Tuesday, August 25

A Couple Questions About Particle Physics‏

Professor ------

I'm sorry to trouble you. My name is Matt Coughlan, and I have been looking for answers to these questions in articles and online, and have been unable to find answers for them. I read all of your "Research Related Postings" and you are far more of an expert about this stuff than I am. If you could either answer these, or put me in contact with someone else who would want to, it would be most appreciated.

Thank you for your time!

1) In quantum physics, if we can't know where a particle is and where it is going at the same time, then how can we know when a particle is and when it is going at the same time? Meaning, if a particle is a probability cloud in space, then could it also be a probability cloud in time? Would this be conceivably measurable?

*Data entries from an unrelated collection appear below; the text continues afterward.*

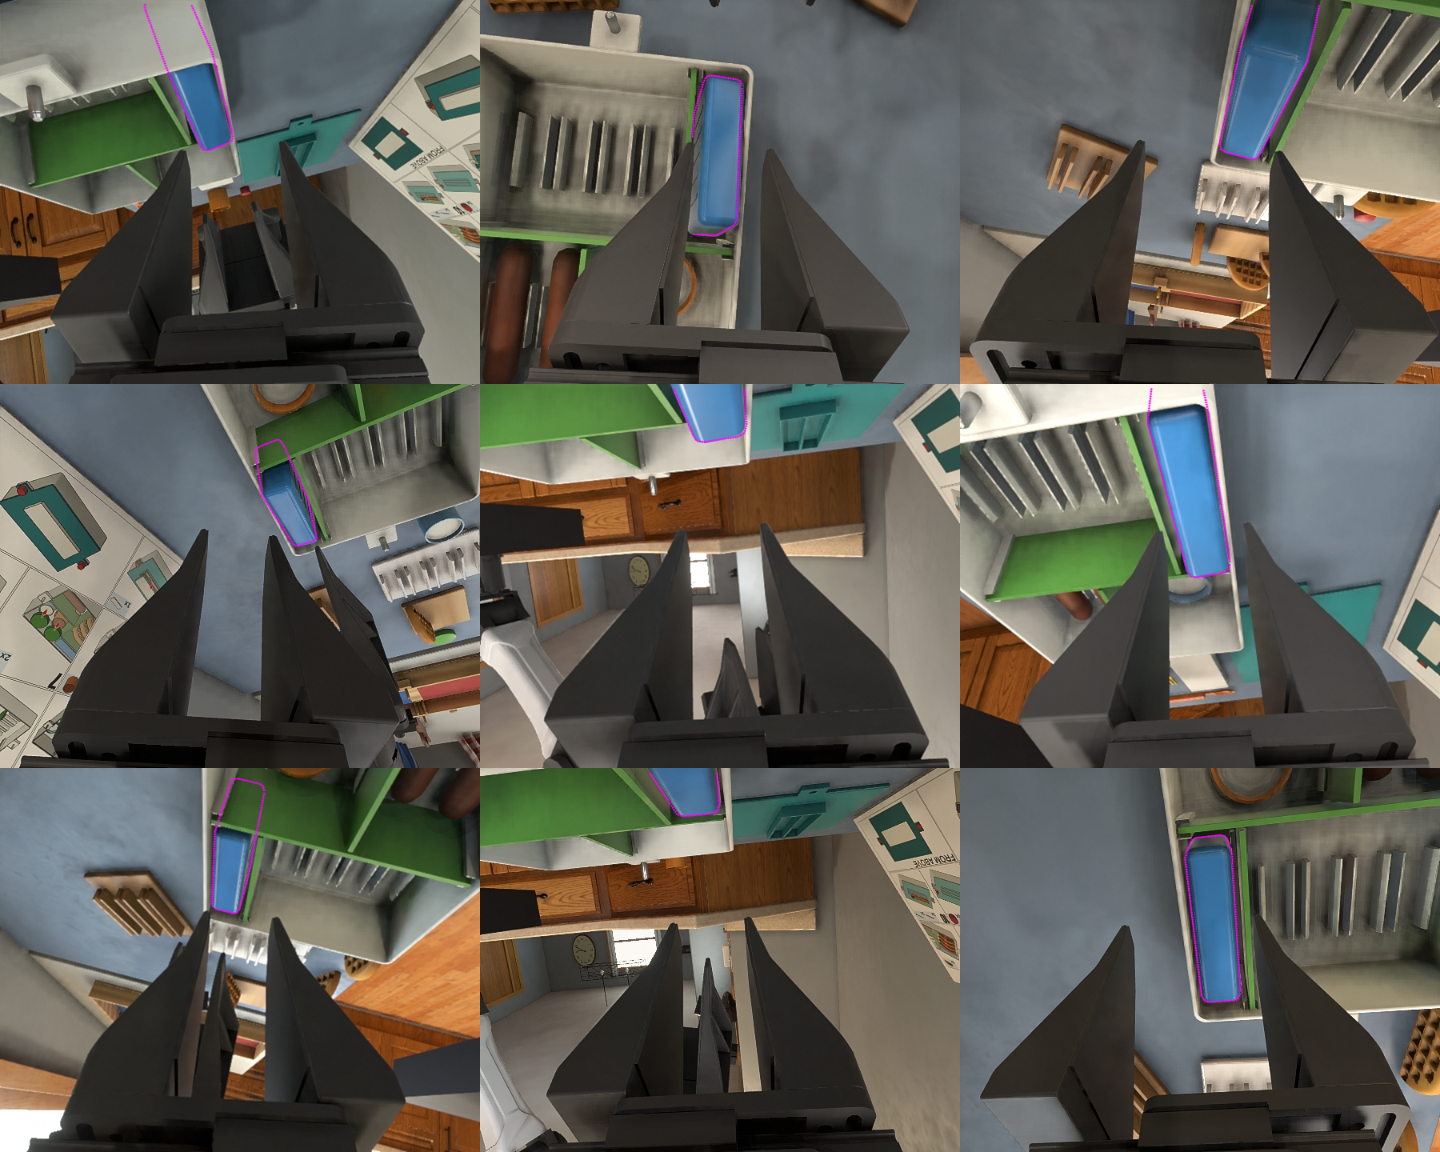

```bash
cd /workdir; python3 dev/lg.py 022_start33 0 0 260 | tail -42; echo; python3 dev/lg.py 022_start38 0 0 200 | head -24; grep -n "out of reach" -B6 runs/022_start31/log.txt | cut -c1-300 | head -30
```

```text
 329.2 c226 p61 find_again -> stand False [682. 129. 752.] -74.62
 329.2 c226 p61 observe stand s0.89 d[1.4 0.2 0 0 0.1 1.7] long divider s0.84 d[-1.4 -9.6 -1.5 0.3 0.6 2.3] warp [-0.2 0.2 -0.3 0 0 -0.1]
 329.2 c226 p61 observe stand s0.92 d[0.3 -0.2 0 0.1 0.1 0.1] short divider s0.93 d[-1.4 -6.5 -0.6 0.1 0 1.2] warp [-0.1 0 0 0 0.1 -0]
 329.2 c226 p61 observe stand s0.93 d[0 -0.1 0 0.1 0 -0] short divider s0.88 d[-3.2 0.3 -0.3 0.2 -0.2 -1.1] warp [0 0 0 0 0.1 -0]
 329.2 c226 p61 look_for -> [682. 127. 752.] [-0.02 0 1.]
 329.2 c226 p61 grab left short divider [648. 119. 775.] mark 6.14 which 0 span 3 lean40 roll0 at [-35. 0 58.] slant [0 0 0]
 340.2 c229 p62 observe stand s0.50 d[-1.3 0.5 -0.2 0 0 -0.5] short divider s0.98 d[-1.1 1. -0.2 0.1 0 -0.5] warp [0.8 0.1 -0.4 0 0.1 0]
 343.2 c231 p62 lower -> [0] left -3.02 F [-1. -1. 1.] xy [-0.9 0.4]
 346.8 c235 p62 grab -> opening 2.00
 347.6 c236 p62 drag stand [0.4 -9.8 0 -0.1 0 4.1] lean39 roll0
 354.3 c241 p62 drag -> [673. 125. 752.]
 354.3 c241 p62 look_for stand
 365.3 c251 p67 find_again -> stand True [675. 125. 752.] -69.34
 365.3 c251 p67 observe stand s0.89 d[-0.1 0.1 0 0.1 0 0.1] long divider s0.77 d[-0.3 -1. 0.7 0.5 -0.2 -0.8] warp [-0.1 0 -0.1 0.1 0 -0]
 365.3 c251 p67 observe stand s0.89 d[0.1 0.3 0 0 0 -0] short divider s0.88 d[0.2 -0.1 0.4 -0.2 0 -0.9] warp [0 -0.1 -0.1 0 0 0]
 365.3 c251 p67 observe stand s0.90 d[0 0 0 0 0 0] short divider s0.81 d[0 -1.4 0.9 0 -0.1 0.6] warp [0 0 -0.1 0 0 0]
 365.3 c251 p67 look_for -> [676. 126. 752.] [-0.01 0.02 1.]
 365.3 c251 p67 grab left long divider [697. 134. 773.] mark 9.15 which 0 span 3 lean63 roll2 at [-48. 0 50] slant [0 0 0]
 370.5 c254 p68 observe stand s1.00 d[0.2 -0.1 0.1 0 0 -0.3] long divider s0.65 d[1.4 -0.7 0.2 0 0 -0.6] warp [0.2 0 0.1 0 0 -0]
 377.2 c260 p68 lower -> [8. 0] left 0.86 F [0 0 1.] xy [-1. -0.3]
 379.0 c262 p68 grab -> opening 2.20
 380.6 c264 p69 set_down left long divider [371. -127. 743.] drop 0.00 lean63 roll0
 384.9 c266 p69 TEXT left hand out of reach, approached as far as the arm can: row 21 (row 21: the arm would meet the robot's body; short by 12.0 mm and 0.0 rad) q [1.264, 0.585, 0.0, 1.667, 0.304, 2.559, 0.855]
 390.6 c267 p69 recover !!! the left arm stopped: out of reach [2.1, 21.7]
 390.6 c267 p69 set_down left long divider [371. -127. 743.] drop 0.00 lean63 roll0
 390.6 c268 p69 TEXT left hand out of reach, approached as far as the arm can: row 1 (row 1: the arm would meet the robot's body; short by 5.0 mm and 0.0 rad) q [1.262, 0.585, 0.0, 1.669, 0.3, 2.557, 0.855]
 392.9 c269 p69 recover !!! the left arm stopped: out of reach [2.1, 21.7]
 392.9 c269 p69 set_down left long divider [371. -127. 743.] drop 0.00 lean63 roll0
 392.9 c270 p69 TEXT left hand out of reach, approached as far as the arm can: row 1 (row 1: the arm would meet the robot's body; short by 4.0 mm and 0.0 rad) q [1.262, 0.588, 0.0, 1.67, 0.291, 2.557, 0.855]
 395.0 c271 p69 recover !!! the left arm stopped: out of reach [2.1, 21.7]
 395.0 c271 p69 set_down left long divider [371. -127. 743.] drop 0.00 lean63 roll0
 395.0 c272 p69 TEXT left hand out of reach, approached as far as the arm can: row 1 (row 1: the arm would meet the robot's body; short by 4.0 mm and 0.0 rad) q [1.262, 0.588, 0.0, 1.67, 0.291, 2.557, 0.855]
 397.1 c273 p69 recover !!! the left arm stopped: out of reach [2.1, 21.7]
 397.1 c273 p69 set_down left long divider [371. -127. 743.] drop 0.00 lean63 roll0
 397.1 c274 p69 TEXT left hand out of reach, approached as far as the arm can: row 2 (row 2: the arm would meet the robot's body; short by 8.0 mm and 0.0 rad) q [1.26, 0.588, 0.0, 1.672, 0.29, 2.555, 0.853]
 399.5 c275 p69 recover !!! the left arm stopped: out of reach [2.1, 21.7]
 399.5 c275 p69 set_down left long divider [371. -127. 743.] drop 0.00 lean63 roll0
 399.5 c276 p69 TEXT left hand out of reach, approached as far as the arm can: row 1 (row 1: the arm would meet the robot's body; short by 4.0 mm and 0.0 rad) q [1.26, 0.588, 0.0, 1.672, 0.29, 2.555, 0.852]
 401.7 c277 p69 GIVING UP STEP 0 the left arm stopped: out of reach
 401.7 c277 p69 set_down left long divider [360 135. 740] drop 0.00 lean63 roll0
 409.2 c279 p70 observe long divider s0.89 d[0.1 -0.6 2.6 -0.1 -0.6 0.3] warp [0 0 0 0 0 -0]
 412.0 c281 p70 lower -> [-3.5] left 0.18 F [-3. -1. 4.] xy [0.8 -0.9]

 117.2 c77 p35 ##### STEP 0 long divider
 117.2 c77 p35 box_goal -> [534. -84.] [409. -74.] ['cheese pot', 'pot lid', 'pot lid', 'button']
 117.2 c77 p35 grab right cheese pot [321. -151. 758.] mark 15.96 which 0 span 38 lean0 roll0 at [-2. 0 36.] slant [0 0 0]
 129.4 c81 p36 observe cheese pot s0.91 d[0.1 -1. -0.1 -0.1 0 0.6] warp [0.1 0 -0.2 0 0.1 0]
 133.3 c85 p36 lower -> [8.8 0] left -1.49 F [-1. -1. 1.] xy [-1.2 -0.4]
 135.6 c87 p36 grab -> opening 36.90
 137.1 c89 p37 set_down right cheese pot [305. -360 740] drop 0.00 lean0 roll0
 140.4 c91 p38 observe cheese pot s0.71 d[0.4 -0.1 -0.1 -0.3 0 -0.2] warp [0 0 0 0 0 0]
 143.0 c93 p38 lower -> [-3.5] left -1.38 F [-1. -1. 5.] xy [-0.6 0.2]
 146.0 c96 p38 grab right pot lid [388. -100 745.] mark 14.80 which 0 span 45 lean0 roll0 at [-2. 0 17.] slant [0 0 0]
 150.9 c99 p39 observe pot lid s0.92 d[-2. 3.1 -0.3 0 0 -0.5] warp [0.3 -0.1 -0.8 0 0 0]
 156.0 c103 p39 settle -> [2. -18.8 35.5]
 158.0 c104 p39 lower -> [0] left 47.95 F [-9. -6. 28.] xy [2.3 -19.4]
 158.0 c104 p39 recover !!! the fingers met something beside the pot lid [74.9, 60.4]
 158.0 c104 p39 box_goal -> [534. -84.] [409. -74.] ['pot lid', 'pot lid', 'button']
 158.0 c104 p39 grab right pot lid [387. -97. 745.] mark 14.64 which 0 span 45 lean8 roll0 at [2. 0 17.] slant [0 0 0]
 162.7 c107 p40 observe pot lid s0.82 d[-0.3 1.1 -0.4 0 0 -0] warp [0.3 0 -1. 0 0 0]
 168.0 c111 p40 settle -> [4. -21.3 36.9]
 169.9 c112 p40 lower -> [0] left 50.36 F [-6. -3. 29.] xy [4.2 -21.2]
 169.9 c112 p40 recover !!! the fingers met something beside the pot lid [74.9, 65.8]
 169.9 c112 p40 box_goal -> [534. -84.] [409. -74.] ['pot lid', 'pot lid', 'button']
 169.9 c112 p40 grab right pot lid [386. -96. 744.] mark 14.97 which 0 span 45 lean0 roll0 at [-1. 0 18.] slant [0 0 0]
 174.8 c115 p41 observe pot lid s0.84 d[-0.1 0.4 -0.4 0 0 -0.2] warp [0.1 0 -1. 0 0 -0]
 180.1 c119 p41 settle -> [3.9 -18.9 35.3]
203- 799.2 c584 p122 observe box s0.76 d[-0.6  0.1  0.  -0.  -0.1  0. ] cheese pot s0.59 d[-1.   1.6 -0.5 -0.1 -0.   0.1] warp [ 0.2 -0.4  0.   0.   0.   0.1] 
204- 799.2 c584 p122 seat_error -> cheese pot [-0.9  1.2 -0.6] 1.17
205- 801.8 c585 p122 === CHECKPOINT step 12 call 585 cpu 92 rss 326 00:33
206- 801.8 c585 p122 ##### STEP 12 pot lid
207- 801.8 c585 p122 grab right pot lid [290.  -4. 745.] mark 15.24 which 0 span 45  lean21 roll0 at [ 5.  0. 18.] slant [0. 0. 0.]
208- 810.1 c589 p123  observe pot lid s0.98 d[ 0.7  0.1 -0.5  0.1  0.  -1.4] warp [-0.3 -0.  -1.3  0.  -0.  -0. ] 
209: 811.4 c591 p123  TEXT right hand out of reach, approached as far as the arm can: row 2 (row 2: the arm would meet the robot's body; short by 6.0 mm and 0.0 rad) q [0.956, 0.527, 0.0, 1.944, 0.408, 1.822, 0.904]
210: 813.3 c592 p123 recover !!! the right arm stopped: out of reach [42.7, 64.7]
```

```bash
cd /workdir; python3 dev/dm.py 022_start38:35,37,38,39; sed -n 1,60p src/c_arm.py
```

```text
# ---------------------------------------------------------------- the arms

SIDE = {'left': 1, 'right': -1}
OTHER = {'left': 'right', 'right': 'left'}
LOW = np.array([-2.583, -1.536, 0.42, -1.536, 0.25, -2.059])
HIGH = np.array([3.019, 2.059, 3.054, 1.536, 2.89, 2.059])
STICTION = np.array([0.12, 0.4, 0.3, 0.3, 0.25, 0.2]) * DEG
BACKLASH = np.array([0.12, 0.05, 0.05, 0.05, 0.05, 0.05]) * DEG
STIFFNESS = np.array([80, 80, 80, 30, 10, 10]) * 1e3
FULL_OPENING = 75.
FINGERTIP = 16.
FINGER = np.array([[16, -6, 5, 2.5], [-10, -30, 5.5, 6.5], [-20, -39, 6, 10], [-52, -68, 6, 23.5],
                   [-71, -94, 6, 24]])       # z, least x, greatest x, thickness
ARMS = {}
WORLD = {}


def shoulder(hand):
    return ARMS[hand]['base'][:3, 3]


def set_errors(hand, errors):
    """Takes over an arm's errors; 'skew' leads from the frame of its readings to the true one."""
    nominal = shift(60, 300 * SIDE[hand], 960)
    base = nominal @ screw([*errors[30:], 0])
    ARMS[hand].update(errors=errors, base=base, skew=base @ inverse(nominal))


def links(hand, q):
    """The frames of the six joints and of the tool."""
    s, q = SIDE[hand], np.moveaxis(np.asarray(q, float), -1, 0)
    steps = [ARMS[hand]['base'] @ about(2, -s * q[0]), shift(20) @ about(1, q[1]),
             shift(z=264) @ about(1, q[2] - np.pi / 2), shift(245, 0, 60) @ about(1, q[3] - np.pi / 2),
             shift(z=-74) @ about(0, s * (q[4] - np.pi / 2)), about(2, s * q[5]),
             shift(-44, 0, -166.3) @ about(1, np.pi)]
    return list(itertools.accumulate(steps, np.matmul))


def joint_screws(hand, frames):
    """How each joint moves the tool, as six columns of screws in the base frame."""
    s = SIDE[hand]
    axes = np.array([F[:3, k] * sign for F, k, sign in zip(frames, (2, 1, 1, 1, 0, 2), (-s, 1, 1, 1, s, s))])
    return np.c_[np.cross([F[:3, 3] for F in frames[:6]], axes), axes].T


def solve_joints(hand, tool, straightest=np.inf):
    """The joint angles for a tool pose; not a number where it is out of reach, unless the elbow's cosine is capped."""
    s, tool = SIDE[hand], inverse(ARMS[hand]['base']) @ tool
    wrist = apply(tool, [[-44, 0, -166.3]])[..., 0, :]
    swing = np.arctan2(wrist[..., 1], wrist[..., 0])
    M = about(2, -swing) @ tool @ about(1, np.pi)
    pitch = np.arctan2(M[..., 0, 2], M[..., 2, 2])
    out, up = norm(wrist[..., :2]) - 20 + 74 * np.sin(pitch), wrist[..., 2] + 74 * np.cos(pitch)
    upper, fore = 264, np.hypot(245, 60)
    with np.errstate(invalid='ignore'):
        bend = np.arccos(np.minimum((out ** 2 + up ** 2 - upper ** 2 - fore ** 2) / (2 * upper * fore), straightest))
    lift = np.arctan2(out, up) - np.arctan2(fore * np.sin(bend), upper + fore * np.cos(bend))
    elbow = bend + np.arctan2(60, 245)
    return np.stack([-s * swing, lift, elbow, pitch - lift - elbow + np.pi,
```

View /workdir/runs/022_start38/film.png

2) If virtual pairs of particles and antiparticles are coming into existence all around us, and then immediately annihilating, then are there virtual photons (and virtual energy) too?

3) If Hawking radiation is proven right, and these virtual pairs of particles/antiparticles are spontaneously created as real particles, then where are they coming from? Is the energy used to create these particles coming from nowhere, or is the virtual energy a part of spacetime? If this virtual energy is taken away from spacetime, and this energy is somehow tied to the expansion of it, does that mean spacetime slows down around black holes?

4) Right now matter either moves a 1sec/sec through time, or it can slow down to 0sec/sec by being light, or by jumping into a black hole. Meaning that matter can accelerate and deaccelerate through time within definite boundaries. (All relative to each other, of course. We can't objectively measure this, so these numbers are flimsy, I know, since every point in spacetime has its own ruler, so we are all really moving at 1sec/sec.) Hypothetically speaking, if a particle were to be moving backwards in time (say -1sec/sec relative to us), could we even measure it? Causality is a two way street, and when A goes to B goes to C, then C can also go back to B and A. (At least for particles. Not living things, of course.)

If we can't tell the difference between particles moving forward in time, and particles moving backwards in time, then could some of the ones we already know be those particles? Namely, could antiparticles be moving backwards in time? Maybe they have a negative "time spin?" Maybe matter is t1, light is a t0, and antimatter is t-1?

Anyway, I have more questions, and if these are interesting to you, then please consider them, and let me know the answers. Thanks!